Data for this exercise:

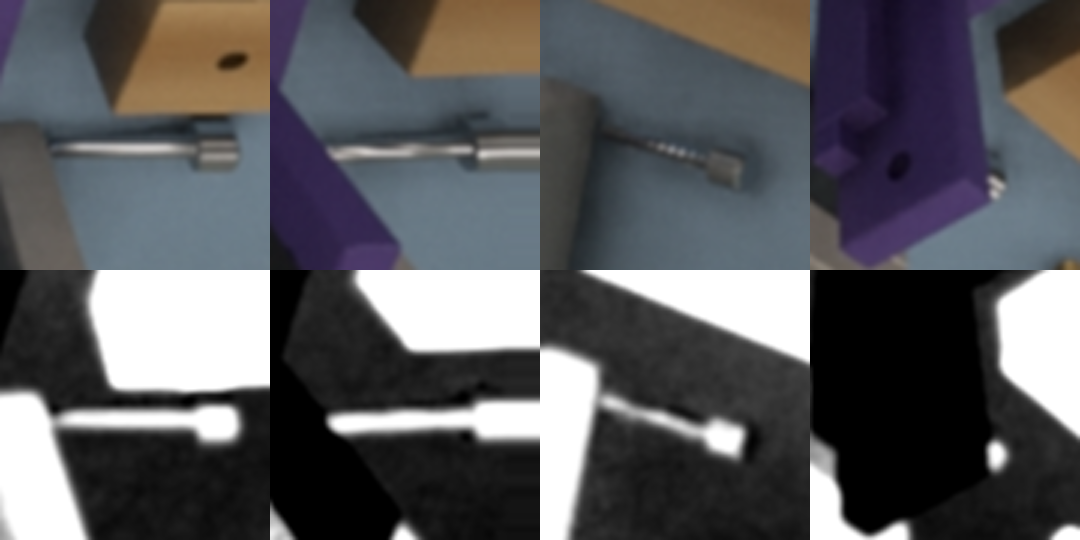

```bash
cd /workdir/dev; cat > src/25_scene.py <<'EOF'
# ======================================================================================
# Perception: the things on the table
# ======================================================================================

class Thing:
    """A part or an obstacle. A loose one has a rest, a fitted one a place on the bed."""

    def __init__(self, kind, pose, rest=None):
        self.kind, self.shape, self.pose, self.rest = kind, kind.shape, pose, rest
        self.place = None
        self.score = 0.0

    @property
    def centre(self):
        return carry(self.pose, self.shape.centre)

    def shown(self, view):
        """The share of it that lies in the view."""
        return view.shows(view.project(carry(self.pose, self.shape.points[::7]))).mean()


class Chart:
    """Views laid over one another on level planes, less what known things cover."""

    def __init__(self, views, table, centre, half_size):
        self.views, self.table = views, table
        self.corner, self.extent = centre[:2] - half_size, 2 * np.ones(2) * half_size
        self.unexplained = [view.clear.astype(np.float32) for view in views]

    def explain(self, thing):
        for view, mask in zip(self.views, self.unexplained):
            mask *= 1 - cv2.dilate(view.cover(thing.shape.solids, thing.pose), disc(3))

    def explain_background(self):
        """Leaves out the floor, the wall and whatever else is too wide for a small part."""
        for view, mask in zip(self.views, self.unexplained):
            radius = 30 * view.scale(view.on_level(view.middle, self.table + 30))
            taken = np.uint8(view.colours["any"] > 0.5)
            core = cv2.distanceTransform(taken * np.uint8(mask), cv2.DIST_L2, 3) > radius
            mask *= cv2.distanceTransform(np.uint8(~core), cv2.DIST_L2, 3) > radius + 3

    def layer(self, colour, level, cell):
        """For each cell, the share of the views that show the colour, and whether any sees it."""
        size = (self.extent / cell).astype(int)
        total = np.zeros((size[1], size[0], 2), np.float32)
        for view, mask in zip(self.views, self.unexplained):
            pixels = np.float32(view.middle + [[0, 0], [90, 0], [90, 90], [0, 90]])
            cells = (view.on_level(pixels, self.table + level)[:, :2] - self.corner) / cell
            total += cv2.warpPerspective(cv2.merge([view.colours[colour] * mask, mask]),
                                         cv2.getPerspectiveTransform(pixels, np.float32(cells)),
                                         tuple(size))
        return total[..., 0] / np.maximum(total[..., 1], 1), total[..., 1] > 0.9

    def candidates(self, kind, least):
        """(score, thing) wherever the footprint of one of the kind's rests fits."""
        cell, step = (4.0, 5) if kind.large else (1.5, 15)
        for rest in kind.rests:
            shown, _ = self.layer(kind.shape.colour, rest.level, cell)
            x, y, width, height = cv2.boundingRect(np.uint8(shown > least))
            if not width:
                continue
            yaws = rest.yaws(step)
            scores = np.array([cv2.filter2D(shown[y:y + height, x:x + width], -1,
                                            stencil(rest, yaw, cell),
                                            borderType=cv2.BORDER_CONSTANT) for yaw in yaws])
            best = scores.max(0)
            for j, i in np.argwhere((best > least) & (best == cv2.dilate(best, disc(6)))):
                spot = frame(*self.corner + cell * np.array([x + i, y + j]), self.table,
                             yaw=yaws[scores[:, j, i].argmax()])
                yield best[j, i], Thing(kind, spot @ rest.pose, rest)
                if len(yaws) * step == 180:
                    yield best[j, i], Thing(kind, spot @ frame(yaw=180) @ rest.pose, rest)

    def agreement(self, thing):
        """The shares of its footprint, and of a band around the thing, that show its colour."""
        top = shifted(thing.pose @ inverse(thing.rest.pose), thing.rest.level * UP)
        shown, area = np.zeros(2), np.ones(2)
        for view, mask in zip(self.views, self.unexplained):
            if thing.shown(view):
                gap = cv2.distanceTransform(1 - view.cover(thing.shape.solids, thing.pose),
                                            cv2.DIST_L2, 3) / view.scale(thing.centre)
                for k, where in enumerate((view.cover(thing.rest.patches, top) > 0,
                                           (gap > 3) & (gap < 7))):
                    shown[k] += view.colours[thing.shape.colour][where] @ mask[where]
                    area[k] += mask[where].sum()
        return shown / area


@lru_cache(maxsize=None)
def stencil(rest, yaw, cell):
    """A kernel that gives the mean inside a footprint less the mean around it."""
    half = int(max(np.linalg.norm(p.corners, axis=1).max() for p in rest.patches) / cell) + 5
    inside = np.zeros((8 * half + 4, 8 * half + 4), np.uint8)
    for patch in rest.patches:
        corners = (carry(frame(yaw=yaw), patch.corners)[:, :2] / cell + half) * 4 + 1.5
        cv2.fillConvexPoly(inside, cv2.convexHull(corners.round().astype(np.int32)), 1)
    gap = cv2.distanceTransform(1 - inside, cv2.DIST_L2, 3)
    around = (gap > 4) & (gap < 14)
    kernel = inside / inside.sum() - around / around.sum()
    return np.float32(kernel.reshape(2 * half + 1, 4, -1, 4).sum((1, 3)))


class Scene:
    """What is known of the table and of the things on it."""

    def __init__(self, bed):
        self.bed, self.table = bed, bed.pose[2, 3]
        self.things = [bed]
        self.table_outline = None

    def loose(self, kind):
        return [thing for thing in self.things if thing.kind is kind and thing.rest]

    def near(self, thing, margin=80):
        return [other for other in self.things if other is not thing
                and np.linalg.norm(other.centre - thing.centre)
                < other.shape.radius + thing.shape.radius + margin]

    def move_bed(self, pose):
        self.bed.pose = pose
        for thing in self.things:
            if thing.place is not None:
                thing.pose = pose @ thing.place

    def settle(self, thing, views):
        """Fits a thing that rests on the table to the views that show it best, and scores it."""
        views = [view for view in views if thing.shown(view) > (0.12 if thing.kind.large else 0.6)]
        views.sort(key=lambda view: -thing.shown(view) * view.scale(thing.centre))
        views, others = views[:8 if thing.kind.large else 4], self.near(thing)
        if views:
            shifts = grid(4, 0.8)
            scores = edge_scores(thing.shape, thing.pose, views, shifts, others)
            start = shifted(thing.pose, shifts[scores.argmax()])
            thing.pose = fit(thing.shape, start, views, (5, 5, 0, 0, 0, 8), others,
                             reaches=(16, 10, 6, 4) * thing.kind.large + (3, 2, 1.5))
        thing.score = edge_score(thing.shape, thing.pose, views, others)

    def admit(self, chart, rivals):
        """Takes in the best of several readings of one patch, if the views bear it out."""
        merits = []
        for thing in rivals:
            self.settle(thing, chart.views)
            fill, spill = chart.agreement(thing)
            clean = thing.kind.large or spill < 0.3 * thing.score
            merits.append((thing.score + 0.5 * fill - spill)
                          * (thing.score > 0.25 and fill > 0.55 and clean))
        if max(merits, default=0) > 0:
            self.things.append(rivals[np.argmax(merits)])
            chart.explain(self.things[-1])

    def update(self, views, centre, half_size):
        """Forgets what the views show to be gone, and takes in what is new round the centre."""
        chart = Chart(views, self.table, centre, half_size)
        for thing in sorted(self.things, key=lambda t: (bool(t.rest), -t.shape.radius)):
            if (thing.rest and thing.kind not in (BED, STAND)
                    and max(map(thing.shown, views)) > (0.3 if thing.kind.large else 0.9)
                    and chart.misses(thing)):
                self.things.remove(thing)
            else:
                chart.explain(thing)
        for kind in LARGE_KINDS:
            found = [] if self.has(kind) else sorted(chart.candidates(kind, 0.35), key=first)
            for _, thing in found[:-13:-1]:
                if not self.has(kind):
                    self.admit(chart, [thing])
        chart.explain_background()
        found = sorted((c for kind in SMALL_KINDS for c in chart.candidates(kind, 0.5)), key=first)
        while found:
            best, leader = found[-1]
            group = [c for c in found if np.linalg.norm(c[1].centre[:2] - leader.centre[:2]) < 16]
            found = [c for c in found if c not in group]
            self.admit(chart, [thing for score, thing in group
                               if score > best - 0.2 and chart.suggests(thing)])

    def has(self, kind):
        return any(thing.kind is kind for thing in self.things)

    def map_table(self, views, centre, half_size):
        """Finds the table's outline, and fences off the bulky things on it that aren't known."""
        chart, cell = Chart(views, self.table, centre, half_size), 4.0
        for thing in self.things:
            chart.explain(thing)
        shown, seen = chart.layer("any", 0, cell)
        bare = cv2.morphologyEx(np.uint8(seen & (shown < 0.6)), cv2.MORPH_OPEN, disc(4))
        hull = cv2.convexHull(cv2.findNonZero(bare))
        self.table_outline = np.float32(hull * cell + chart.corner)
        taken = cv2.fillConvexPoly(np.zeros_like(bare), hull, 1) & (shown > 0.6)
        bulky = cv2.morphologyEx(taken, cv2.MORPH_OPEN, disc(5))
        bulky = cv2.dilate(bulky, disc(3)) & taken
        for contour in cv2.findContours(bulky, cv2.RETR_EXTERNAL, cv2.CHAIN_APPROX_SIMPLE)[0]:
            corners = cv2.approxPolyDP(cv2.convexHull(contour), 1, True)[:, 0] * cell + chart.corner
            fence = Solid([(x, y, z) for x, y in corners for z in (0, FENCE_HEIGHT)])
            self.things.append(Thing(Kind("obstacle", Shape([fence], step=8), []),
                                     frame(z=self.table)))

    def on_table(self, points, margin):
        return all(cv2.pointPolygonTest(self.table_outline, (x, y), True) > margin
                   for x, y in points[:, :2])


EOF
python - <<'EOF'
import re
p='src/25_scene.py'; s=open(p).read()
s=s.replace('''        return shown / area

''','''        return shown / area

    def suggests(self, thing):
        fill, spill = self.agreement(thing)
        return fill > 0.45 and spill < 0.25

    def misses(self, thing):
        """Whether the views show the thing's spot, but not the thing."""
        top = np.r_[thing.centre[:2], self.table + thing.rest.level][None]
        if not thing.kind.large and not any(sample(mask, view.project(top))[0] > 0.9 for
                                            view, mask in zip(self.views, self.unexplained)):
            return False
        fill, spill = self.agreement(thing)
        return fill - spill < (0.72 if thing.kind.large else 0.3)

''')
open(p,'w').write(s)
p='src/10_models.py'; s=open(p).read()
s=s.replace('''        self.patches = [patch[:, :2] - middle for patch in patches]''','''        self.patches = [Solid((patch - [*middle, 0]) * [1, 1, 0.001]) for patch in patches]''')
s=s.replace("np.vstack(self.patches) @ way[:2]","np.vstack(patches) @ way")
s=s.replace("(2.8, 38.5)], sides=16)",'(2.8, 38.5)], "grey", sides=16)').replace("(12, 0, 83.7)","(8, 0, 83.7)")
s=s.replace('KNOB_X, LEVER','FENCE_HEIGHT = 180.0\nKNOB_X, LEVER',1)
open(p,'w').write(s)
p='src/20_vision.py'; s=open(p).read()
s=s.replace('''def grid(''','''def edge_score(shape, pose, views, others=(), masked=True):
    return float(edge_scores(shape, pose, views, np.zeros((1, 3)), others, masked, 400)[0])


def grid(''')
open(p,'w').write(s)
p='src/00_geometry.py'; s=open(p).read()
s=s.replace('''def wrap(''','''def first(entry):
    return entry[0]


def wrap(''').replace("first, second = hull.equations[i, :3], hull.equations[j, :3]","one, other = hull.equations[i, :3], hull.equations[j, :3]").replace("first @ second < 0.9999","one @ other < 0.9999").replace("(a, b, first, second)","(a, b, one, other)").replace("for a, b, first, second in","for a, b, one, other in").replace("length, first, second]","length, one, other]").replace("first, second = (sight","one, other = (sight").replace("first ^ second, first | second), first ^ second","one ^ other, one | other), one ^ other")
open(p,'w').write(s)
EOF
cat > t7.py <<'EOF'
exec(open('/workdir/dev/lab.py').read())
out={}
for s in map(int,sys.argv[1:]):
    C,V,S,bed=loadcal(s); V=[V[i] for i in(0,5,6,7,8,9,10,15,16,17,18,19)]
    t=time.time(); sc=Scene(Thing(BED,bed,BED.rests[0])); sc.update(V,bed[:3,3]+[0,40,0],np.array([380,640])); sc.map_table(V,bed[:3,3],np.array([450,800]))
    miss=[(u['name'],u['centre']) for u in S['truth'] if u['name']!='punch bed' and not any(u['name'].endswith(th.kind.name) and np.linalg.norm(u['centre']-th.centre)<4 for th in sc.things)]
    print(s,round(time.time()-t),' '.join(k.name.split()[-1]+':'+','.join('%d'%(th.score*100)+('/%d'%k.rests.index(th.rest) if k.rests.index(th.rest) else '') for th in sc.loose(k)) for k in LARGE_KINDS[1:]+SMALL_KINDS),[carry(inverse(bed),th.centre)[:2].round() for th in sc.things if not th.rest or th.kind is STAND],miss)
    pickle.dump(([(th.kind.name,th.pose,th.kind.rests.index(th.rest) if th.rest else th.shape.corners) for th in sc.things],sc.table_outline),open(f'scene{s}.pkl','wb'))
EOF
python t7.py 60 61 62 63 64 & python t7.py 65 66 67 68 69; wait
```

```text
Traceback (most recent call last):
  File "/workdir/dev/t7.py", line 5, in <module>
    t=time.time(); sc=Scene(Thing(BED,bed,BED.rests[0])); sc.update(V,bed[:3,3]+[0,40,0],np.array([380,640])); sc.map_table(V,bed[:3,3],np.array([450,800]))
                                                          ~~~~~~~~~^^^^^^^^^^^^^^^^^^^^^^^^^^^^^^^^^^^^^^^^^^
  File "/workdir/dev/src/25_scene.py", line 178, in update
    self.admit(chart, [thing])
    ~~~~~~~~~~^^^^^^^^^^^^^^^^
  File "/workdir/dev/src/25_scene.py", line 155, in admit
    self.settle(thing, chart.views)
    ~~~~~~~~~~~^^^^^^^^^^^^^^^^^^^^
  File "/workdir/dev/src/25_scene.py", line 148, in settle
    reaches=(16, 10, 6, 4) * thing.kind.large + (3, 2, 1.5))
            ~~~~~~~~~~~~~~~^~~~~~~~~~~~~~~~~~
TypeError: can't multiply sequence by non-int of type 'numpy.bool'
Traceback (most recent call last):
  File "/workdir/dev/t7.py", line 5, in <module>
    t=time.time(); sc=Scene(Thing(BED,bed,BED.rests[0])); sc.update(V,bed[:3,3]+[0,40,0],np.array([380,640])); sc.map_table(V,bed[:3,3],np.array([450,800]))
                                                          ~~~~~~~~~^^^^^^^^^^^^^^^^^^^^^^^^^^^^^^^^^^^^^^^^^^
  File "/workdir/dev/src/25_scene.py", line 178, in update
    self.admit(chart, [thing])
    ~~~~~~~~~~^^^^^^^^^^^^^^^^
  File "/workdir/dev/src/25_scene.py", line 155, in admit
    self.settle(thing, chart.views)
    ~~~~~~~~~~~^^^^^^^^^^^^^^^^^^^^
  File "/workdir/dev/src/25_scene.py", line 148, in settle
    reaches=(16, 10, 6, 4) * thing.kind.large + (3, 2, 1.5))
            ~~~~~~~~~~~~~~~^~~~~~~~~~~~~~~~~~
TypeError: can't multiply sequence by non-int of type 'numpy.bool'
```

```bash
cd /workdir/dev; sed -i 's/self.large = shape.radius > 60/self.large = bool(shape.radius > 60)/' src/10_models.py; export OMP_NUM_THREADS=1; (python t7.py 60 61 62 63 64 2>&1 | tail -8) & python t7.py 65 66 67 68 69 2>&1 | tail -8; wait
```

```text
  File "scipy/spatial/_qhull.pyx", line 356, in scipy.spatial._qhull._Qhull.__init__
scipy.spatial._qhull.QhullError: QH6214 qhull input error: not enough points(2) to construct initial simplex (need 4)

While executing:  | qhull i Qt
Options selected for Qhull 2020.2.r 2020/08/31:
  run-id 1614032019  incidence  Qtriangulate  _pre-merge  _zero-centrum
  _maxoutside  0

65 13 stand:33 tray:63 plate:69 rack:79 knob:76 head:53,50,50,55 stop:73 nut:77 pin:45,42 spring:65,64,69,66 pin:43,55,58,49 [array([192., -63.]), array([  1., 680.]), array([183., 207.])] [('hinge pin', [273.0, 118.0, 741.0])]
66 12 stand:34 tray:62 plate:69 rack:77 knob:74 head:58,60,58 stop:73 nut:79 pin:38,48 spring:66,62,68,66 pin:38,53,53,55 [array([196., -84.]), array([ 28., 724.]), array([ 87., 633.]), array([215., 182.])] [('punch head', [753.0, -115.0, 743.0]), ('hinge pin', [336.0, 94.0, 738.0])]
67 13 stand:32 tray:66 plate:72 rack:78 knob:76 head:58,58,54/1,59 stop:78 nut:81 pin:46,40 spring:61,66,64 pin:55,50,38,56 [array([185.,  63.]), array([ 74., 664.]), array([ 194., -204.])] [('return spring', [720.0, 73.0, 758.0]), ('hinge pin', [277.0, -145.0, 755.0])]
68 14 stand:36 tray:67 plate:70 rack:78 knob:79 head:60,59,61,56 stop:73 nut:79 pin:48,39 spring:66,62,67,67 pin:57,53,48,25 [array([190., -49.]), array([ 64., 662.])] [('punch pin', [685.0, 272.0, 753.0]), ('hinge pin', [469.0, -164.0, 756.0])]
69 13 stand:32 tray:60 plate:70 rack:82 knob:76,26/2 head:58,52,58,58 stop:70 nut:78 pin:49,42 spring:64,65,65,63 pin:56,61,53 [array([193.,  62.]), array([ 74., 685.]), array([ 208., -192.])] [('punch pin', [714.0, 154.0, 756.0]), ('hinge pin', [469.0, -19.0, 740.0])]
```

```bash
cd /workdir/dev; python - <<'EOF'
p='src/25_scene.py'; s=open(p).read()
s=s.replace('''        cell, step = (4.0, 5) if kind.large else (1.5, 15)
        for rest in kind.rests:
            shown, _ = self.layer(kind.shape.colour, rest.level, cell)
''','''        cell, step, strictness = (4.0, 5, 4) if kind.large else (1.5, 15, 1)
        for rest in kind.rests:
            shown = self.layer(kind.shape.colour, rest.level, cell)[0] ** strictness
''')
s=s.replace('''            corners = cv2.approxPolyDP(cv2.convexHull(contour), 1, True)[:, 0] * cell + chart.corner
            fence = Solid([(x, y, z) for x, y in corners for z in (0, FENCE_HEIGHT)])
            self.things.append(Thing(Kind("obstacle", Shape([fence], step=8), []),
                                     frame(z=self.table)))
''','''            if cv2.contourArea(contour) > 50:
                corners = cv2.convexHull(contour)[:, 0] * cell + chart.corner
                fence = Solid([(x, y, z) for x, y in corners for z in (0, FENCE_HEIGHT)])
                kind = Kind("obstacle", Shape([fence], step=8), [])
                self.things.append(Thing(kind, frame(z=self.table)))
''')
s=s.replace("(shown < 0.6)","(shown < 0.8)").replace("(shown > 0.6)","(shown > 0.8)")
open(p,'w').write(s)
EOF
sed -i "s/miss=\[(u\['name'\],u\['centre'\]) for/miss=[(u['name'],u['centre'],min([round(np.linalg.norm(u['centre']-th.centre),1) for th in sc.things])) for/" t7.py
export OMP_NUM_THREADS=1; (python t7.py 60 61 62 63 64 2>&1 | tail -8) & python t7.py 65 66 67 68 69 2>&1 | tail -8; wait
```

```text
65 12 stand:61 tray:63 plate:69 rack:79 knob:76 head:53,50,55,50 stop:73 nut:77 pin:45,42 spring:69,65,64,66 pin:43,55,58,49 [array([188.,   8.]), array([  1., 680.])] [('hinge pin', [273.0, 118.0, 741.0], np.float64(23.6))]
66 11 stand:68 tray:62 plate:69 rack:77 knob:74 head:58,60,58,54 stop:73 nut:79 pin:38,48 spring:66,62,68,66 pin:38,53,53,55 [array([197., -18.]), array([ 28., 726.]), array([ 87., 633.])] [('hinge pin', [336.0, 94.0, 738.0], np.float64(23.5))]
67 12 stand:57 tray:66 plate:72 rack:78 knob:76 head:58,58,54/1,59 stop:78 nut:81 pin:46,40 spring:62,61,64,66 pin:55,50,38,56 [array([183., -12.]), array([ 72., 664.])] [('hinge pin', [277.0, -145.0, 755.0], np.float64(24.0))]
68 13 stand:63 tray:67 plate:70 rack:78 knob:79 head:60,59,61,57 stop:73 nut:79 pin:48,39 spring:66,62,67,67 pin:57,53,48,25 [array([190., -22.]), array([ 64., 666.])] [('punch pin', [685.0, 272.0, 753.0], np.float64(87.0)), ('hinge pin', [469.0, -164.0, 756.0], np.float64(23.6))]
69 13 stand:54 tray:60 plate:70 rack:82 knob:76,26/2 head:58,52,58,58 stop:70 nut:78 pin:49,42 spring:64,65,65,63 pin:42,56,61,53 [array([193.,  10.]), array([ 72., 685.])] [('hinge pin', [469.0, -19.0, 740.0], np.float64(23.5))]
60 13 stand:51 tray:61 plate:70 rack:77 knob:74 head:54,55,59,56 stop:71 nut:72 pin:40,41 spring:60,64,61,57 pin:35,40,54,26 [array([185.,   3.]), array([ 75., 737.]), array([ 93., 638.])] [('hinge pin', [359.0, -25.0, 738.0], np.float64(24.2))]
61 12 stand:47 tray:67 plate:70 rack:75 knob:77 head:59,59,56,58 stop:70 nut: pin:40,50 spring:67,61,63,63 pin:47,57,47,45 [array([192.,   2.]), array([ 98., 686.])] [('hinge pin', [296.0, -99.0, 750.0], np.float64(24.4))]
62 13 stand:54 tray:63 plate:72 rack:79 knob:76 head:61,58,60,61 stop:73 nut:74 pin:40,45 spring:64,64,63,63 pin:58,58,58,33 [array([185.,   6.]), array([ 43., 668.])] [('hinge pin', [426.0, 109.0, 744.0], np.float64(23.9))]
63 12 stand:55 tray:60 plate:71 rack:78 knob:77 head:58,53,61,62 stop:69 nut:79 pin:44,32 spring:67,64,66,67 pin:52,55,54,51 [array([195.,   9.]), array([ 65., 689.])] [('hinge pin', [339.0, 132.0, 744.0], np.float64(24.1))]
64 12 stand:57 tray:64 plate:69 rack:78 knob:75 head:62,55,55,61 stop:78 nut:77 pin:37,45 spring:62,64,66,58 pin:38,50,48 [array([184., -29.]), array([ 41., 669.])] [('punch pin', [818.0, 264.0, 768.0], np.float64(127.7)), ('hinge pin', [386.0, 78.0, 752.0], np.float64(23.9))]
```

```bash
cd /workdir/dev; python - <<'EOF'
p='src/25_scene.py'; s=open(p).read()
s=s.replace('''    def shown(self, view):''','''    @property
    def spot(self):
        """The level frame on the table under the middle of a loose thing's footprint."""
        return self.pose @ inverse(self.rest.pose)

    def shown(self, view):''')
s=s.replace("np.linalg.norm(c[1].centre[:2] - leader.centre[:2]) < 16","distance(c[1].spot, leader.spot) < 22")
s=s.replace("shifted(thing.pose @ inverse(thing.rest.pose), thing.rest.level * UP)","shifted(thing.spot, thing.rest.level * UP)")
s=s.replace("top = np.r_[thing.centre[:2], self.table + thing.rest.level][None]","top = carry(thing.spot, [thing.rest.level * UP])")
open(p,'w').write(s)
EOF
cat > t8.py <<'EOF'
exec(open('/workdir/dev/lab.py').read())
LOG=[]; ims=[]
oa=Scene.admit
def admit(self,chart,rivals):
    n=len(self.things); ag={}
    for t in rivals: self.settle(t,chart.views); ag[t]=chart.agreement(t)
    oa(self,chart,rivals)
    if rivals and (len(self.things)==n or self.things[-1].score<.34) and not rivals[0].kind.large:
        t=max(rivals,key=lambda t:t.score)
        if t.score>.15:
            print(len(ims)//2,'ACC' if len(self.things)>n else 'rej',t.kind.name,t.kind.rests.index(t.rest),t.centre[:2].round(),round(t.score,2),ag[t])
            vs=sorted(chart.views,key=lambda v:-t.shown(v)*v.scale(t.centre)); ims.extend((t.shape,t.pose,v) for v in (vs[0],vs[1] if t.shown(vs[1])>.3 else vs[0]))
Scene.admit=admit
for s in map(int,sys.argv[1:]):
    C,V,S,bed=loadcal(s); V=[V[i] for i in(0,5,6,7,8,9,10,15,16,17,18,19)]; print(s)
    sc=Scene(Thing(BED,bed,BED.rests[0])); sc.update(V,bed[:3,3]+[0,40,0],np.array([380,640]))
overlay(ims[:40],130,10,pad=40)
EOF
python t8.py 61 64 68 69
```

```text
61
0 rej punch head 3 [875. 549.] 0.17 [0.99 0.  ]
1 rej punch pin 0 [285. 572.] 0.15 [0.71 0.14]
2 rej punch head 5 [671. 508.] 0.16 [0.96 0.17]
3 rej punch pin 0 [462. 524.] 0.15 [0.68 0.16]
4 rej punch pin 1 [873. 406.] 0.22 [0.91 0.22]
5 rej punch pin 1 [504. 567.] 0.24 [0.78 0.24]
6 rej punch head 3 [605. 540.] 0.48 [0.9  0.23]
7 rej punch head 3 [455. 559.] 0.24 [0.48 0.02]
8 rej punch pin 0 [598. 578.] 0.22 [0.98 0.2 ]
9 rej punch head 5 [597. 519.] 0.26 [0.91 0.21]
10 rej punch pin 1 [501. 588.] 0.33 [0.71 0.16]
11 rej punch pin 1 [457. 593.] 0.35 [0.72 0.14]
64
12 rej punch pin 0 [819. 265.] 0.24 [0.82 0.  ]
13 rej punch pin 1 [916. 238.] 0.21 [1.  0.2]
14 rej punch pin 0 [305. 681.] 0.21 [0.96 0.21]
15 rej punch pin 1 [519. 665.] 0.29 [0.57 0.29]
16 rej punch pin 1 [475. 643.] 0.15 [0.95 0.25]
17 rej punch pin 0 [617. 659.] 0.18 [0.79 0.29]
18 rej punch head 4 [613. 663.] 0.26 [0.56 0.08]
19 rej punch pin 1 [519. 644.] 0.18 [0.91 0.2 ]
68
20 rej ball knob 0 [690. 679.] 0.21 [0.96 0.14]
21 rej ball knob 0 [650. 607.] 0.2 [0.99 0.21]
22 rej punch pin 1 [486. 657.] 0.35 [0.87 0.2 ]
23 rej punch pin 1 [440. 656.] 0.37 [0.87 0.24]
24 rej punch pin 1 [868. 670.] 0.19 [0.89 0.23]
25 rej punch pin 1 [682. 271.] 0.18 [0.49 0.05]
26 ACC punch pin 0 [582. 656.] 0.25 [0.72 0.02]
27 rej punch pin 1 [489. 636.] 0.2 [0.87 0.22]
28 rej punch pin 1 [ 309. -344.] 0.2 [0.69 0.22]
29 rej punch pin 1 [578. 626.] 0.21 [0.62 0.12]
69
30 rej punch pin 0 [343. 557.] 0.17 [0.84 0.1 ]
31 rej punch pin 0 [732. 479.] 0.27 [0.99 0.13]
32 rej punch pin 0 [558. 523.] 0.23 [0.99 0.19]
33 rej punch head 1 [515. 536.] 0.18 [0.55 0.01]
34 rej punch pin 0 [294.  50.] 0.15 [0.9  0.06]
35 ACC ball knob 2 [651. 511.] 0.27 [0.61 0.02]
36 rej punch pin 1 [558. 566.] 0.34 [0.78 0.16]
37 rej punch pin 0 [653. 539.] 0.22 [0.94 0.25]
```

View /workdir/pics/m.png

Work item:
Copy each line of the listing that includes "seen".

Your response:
        shown, seen = chart.layer("any", 0, cell)
        bare = cv2.morphologyEx(np.uint8(seen & (shown < 0.6)), cv2.MORPH_OPEN, disc(4))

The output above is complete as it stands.